Monday, Jul. 01, 1940

Liberal Conservative

As I REMEMBER HIM--THE BIOGRAPHY OF R. S.--Hans Zinsser--Little, Brown ($2.75).

It is clear that "R. S." and his old friend Hans Zinsser (Rats, Lice and History--TIME, Feb. 11, 1935) are one and the same man. Thanks to this adroit device, Dr. Zinsser eats, has and hands out whatever cake he pleases. As R. S. he shoots off his mouth to his heart's content.

As Biographer Zinsser, he gives R. S.

brakes and a steering wheel. In the end, treating himself to an autobiographer's rarest pleasure, he describes his own peaceful death.

R. S. was a doctor, but As I Remember Him is not another doctor book. Zinsser is interested in R. S. as "a noticeably average representative of that educated middle class . . . nostalgically conservative, yet trying hard to fall in with the spirit of the times. . . ." By writing his life and, still more, his opinions, he hoped to give an image of a class, a generation and an age, "more or less as Henry Adams wrote about himself." The result is an ingratiating hodgepodge of reminiscence, ironic sentiment, anecdote, medical history, opinionation, earnest philosophy. As such the book is an excellent portrait of an aging, humane, liberal conservative.

When he studied at Columbia University, R. S. expected to become a writer.
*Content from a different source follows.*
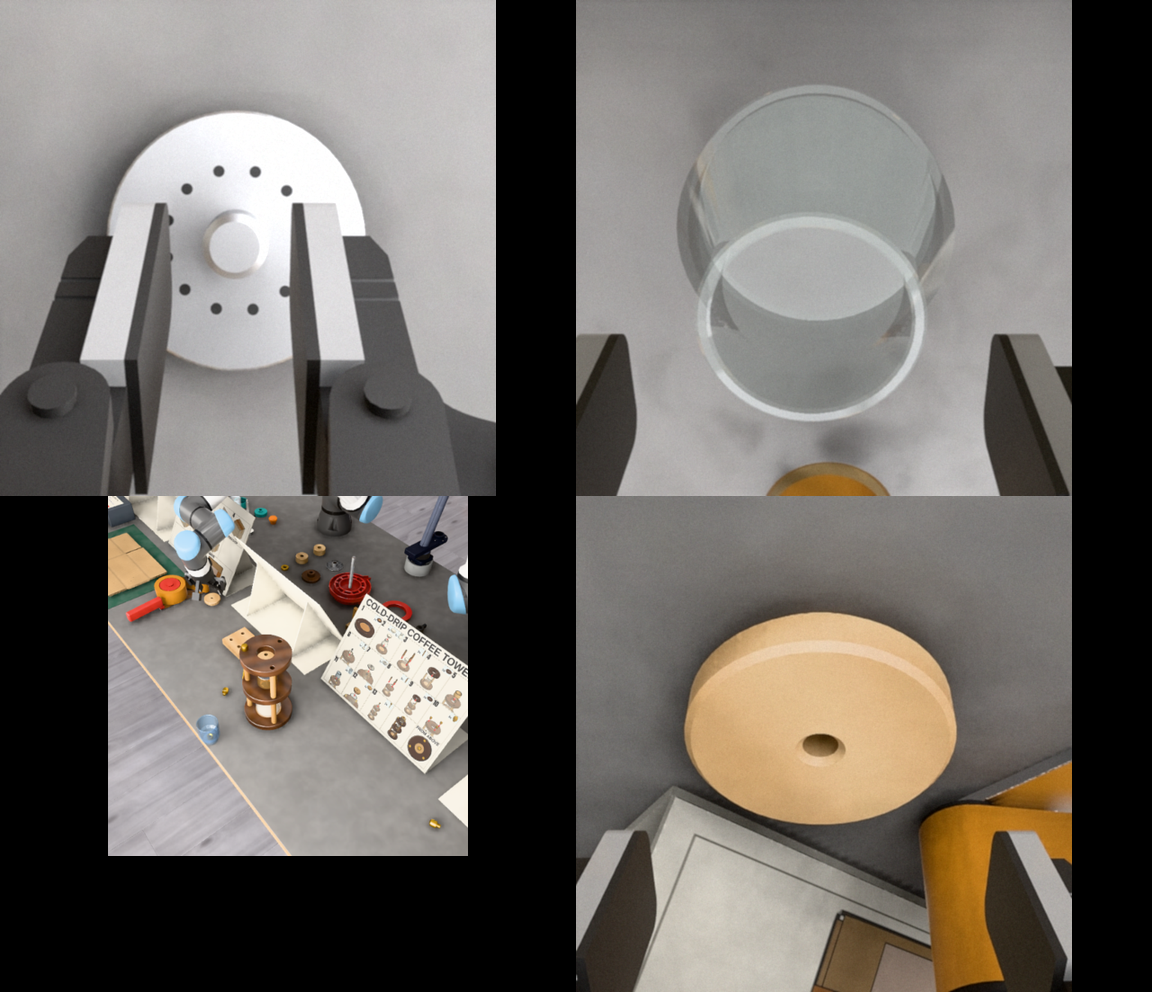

But one day he hit an anthropologist on the ear with a snowball. Later, feeling guilty, he took a course with him. The professor opened to him the world of science and, though he continued to write sonnets, he worked in that world from then on.
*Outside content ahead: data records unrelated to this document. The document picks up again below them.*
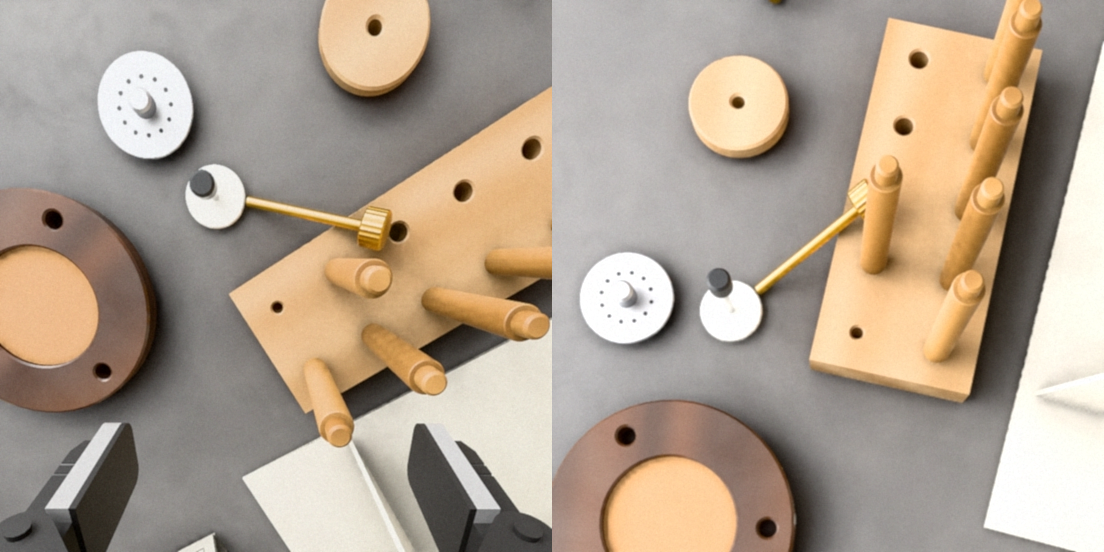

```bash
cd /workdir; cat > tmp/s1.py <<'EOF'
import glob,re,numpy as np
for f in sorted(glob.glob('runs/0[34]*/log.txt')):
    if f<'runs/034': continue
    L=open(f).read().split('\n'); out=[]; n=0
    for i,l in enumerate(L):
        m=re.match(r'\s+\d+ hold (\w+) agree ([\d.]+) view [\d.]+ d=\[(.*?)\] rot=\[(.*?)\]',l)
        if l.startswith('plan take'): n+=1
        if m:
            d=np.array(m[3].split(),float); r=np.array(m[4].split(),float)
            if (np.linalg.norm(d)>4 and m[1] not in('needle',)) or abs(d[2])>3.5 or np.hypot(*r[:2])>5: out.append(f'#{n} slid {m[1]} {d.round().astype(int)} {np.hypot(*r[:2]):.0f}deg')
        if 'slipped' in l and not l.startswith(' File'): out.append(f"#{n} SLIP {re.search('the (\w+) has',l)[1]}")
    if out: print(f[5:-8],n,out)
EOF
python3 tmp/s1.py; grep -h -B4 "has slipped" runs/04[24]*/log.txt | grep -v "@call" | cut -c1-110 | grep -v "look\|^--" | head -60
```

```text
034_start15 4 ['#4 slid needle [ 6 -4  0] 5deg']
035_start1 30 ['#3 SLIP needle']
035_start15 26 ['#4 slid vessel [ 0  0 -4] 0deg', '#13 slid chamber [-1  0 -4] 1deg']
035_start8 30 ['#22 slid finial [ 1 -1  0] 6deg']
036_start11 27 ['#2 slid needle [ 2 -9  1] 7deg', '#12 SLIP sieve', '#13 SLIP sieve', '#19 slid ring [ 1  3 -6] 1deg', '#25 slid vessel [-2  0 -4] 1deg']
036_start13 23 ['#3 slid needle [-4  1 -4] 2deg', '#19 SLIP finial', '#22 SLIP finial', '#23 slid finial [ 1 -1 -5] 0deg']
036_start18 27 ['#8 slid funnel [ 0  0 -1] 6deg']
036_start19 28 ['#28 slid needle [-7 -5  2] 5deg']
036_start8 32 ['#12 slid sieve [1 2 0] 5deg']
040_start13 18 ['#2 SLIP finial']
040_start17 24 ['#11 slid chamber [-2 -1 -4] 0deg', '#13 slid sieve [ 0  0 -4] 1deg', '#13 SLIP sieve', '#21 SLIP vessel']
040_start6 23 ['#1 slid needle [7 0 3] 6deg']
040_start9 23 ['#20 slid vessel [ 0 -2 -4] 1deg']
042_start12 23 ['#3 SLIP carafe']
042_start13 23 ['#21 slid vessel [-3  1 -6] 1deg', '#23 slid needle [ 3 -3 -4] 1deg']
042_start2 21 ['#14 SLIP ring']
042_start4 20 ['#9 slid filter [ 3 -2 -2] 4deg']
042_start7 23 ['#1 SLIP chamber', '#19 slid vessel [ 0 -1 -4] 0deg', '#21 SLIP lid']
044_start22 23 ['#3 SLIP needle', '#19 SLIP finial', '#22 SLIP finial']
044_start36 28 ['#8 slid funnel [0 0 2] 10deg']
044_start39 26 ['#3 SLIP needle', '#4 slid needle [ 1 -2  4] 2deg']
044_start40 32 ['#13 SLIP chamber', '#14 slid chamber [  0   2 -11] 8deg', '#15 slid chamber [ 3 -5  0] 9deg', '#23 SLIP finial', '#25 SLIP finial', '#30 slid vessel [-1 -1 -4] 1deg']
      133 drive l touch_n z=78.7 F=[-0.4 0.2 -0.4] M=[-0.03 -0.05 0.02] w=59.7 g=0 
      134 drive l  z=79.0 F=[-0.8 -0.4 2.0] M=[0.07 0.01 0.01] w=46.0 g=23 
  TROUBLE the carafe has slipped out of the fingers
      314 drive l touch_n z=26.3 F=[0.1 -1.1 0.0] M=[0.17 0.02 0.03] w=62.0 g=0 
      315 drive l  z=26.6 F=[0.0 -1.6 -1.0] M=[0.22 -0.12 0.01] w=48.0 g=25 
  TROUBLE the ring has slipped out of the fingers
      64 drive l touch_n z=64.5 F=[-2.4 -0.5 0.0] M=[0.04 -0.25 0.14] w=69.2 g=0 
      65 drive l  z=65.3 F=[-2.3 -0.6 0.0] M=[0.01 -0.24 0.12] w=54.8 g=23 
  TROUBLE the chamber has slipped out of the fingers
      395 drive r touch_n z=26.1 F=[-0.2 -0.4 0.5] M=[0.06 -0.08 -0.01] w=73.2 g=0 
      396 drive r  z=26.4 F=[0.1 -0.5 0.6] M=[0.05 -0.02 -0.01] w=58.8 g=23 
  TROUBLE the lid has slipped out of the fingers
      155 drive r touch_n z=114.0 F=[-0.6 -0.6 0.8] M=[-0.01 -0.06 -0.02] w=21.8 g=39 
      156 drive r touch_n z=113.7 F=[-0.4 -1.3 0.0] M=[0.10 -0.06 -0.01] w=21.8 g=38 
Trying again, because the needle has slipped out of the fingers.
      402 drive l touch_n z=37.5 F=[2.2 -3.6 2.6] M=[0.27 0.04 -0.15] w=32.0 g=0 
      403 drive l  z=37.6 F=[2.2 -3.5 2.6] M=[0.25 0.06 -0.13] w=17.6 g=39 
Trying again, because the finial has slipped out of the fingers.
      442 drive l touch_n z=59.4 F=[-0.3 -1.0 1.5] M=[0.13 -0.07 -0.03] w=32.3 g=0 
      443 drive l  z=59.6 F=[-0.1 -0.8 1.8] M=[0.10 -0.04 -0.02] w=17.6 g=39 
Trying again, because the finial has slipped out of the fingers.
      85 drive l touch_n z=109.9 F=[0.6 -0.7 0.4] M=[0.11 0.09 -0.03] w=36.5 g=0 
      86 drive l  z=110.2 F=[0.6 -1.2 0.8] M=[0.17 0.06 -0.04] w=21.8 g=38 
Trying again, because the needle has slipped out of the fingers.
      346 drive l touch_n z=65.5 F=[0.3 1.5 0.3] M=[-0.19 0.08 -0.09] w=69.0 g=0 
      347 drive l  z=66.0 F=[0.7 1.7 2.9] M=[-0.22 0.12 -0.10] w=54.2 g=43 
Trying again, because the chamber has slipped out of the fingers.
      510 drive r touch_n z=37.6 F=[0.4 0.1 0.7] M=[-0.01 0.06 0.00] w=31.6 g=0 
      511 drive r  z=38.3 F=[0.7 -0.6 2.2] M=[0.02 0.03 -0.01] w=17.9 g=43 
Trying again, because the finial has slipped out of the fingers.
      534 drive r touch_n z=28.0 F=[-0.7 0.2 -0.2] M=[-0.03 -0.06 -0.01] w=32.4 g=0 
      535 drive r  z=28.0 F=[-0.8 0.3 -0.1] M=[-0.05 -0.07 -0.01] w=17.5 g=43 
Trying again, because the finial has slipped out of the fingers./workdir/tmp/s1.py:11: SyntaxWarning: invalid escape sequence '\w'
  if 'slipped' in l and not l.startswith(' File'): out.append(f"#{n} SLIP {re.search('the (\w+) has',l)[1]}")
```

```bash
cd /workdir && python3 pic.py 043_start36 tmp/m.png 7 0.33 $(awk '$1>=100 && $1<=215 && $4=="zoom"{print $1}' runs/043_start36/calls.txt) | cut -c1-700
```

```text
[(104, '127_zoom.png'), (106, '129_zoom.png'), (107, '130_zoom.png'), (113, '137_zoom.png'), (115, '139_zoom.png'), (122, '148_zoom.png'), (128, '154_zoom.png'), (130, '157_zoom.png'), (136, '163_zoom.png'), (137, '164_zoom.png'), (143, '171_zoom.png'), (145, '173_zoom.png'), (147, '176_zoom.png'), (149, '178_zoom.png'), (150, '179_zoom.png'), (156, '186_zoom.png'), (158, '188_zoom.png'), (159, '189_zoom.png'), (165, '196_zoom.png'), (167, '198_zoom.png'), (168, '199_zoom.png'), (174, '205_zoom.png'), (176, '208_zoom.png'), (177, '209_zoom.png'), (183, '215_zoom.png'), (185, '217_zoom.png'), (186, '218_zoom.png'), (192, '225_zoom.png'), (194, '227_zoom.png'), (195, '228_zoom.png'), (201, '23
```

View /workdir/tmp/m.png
To his early romantic experiences R. S.

devotes two shyly ironic chapters. Once, in shocked compassion, he gave a prostitute $15 to take the night off from her dreadful trade. In no time at all she turned up at the same bar with another man. As a young doctor his thoroughness drove patients out of their wits and his office. It was a relief when at last he got to laboratory work, where he wanted to be and spent most of his life.

"Medicine," as the blurb sings, "has taken R. S. to the four corners of the earth": to Serbia (typhoid epidemic), France (World War I), Russia (famine and cholera), Mexico, China. In Serbia he met a Bishop who entertained himself each morning by taking shots at an old rabbit on the hillside. He wouldn't let R. S. shoot; he was afraid R. S. might hit the rabbit. On the boat to Mexico he made friends with Hart Crane, "a generous, warmhearted person, obviously drinking hard because of intense unhappiness." R. S. loved liquor, France, poetry, music, ribald talk, the division of his life between teaching and research, and the sound of his own voice. He profoundly admired Herbert Hoover for his relief work--"It is too bad he became only a President later on." He bitterly despised Soviet Russia: ". . . The governing mob cared little in those days about a hundred thousand lives more or less . . .
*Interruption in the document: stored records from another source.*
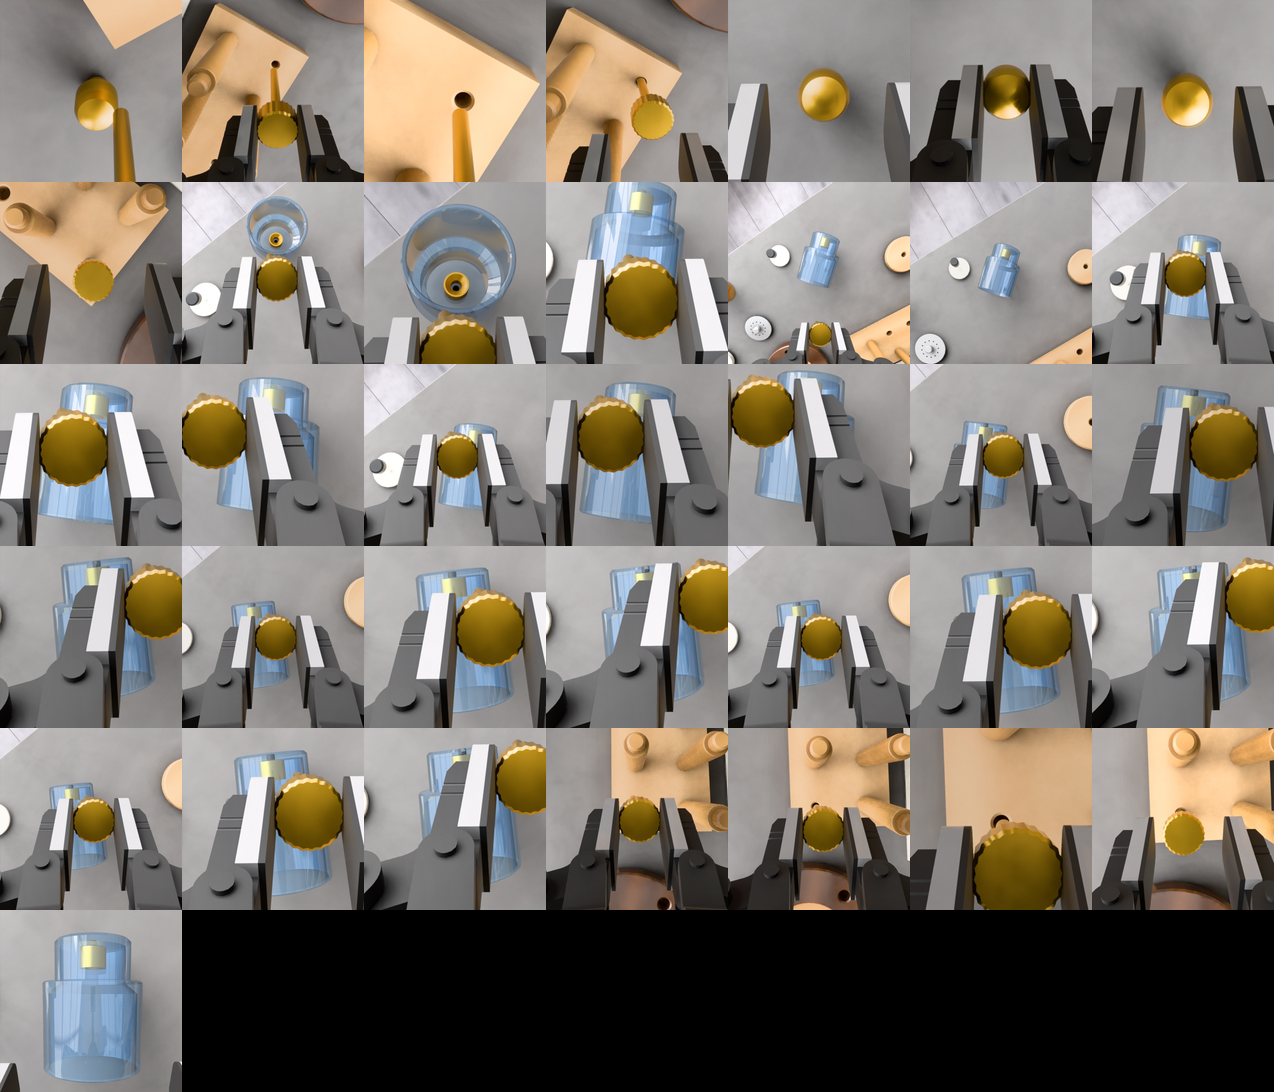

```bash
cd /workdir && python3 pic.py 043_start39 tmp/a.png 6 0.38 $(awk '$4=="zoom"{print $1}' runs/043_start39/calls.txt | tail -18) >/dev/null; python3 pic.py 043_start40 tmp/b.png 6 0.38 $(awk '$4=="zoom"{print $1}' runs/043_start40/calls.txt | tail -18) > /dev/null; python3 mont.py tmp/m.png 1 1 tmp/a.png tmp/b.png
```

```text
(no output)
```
if only they could attain the noble ideals of Marxian theory." Of his two years in World War I he never cared to talk; the thought of the far greater sufferings of others always shamed him.

Best anecdote: Absentminded, R. S. leaves, under a hotel bed, in a self-addressed paper bag, a dead syphilitic baby.

In his preface Hans Zinsser takes heart in a remark of Sainte-Beuve's: "Nothing is so painful to me as the disdain with which one often treats writers of the second rank, as if there were room only for those of the first." Considering the number and excellence of the second rank, As I Remember Him may belong, rather, to the third. But for any book half as abundant and a tenth as likable, there is room and welcome.